- Other names: Gros Jacques
- Occupation: Night porter
- Known for: Informant, Nazi collaborator

= Icek Glogowski =

Nazi collaborator in World War II

Icek (Jacques) Glogowski, nicknamed 'le gros Jacques' (Fat Jacques), was a Belgian Jew of Polish origin. Glogowski was an informant to the occupying authorities and Nazi collaborator in Belgium, responsible for the deportation of hundreds of Jews.

==Biography==
Icek Glogowski lived in Uccle, on the rue Vanderkindere. He was a night porter in the neighbourhood close to the Brussels-North railway station. His wife, Eva Feldberg, and their three children, Elka (9 years old), Simon (7 years old), and Leon (5 years old), were arrested by the German Sicherheitspolizei on 3 September 1942 and taken to the Dossin barracks in Mechelen. They were deported to Auschwitz-Birkenau on 10 October 1942 with Transport XII and were all murdered. After the deportation of his wife and children, Glogowski began to work as a traitor and collaborator for the Sicherheitspolizei.

=== Nazi collaborator ===
Icek was identified as a collaborator by Sarah Goldberg. This would result in several assassinations attempts on him, including one by Youra Livchitz on 27 April 1943.

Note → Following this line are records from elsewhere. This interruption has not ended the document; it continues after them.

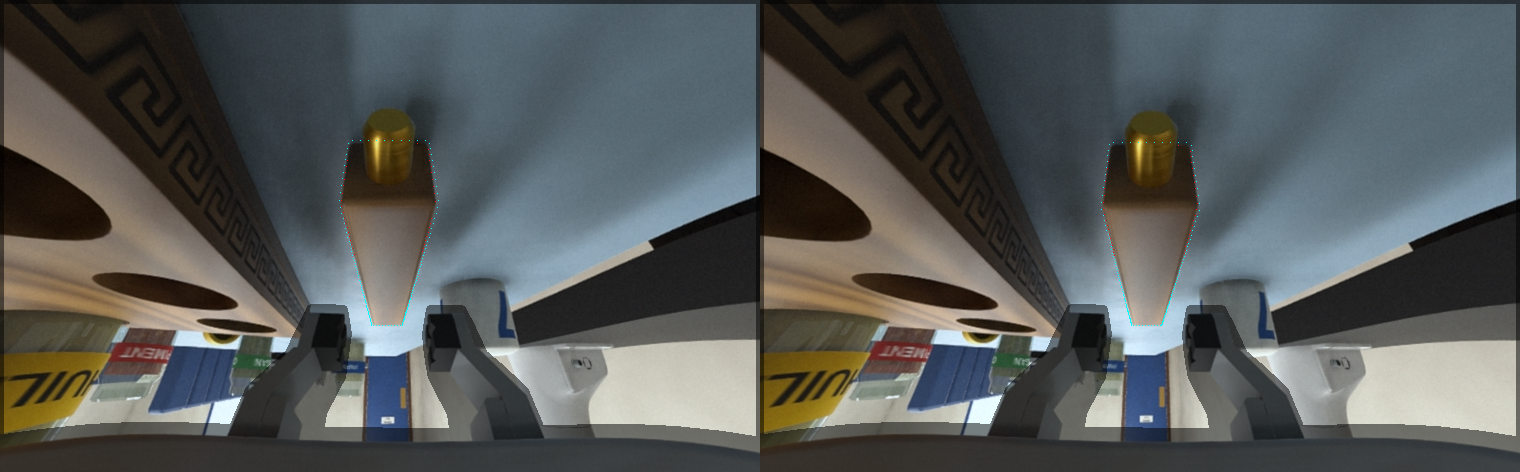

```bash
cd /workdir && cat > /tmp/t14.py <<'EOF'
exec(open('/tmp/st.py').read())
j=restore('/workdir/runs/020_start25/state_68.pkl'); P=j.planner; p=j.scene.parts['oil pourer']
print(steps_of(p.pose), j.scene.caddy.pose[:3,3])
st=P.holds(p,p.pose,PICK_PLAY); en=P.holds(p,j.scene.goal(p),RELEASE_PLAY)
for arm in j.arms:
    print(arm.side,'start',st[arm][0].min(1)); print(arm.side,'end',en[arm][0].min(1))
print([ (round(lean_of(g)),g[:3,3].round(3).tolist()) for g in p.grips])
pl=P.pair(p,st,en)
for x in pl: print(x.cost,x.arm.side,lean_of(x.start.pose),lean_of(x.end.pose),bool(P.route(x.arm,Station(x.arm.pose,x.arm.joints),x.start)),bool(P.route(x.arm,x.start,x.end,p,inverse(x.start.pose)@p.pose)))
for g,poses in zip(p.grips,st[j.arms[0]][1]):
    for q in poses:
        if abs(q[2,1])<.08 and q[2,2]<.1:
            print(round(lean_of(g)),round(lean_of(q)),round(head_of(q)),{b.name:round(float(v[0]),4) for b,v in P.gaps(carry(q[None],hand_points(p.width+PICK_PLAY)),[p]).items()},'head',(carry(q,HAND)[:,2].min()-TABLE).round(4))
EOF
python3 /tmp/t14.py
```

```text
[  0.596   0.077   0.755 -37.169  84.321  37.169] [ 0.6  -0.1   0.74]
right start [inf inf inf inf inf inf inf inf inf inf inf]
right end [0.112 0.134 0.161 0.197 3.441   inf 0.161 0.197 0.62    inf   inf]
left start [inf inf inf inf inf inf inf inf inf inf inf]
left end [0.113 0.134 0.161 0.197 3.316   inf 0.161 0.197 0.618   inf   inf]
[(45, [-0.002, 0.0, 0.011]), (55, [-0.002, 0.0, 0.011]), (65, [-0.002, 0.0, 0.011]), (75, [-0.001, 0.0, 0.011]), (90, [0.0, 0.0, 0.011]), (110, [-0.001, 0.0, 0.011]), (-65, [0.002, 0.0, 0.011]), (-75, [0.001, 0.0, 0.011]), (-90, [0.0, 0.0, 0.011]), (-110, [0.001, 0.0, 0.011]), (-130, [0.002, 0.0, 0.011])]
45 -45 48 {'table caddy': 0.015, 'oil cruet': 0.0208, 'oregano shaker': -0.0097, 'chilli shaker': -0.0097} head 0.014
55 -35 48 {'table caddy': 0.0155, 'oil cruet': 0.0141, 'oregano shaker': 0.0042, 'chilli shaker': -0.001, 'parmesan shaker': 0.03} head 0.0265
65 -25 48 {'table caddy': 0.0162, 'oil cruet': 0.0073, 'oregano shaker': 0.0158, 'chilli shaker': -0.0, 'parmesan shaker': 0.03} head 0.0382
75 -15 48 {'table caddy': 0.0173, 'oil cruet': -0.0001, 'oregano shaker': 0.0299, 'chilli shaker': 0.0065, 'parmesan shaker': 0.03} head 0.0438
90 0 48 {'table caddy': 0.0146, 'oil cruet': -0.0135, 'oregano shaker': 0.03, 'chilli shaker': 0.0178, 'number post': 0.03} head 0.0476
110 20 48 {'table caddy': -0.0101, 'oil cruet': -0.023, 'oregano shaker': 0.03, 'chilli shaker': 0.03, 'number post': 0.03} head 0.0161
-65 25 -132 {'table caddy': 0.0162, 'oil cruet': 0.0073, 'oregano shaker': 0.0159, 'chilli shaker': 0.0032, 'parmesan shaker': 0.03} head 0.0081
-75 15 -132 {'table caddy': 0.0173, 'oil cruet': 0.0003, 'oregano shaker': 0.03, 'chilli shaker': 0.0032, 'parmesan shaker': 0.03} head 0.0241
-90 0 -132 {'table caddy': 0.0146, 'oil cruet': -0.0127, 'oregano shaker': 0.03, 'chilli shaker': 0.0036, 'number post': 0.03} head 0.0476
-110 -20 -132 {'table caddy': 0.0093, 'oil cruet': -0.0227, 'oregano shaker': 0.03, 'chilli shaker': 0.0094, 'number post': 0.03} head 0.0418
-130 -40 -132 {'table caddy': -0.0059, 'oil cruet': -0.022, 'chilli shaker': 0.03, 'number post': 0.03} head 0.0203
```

In the book From the Children's Home to the Gas Chamber: And how some avoided their fate by Reinier Heinsman, two Holocaust survivors describe how their families were betrayed by Icek Glogowski.

He was sentenced to death in absentia in 1947, but his fate remains unknown with speculations ranging from an escape to South America to being deported to Auschwitz in 1944.